There are so many layers to a Trump attack that trying to make sense of one layer can obscure the others. Does it matter, for example, that the Obamas invited General Kelly and his wife to a White House breakfast for Gold Star families a couple of months after Robert’s death, seating them at Michelle’s table? Or that Robert had a wife, Heather, who would have been his next of kin and thus might have been contacted, too? Robert died during an intense period in the war in Afghanistan, when it might, logistically, have been difficult to have the President immediately call each family. Should the Kellys have been given special treatment because the General was a general? Does it matter that Trump, who claimed that he had called all, or “virtually” all the families of those who have died during his Presidency, seems, according to the A.P., to have missed a few? (One father who did receive a call told the Washington Post that Trump offered him twenty-five thousand dollars but never followed through; the White House says that the check has now gone out.)
Maybe none of that matters—not even the comments that Skip and Rhonda Rollins made to CNN when they encountered the Obamas on Veterans Day, in 2009, during an unannounced trip that the Obamas made to Section 60 of Arlington National Cemetery, where many of the dead from the wars in Iraq and Afghanistan are buried. The Rollinses were there to visit the grave of their son, Justin, who had died in Iraq in 2007, at the age of twenty-five, and Skip Rollins said that, even though he didn’t agree with President Obama politically, he and his wife were moved by the gesture.
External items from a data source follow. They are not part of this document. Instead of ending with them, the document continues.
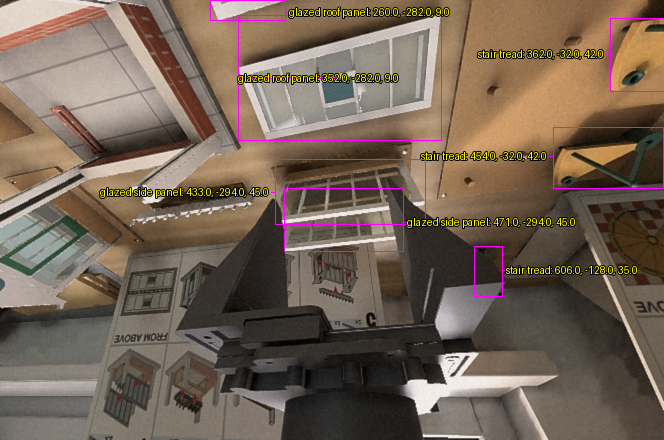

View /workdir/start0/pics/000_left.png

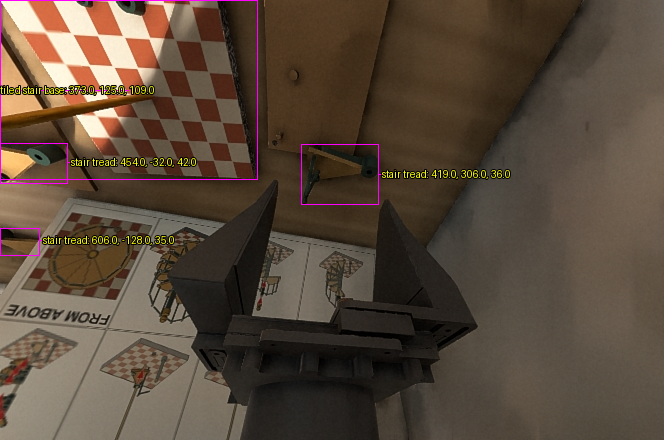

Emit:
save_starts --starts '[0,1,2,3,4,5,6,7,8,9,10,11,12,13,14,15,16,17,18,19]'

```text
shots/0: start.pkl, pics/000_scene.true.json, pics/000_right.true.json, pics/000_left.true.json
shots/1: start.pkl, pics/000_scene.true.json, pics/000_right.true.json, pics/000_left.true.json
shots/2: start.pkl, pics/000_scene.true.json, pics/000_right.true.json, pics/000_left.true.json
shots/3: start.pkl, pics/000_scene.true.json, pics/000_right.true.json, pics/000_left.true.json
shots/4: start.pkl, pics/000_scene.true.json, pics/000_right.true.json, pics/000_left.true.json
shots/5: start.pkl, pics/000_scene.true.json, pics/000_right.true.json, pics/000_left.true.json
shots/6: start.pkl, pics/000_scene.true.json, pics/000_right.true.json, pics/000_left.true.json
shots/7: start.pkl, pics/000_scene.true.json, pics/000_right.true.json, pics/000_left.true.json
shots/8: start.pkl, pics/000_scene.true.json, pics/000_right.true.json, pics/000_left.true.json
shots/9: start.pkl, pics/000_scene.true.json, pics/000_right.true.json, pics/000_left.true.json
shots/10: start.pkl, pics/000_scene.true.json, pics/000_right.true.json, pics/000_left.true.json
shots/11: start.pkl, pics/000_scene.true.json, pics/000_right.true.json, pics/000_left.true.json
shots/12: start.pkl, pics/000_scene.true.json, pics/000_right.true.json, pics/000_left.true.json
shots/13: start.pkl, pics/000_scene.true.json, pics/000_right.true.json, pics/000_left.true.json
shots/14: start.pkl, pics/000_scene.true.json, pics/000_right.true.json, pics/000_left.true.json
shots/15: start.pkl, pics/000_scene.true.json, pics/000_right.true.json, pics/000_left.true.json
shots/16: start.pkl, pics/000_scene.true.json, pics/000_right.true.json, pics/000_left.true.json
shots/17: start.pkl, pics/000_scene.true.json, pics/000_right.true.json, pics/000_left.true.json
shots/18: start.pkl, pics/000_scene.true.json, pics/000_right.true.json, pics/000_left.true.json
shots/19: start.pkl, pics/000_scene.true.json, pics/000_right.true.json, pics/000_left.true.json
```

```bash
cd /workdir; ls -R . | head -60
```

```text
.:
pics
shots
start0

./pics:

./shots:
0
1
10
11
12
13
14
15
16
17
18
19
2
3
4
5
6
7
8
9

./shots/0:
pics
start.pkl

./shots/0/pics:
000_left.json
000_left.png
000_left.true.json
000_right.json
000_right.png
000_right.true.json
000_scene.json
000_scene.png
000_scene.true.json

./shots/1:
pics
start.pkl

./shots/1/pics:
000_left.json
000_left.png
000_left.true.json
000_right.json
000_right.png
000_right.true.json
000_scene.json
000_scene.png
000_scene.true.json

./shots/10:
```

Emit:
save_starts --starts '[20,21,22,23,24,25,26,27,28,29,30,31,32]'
Why tally that at all? There is something dirty about a bragging contest built around comparative compassion; it is unseemly and un-Presidential. But the truth matters, and, with Trump, one needs to be alert to both the fine print and the big lie.
One needs, also, to return to the evaded questions. Does the Trump Administration have a coherent account of what happened in Niger, and an explanation of what might happen with the deployment of troops there? Does Trump understand how many people may die in the wars he casually talks about starting? Would he make all the phone calls then? More than that, does he accept that the deaths, for the troops’ families, have meanings that have nothing to do with him?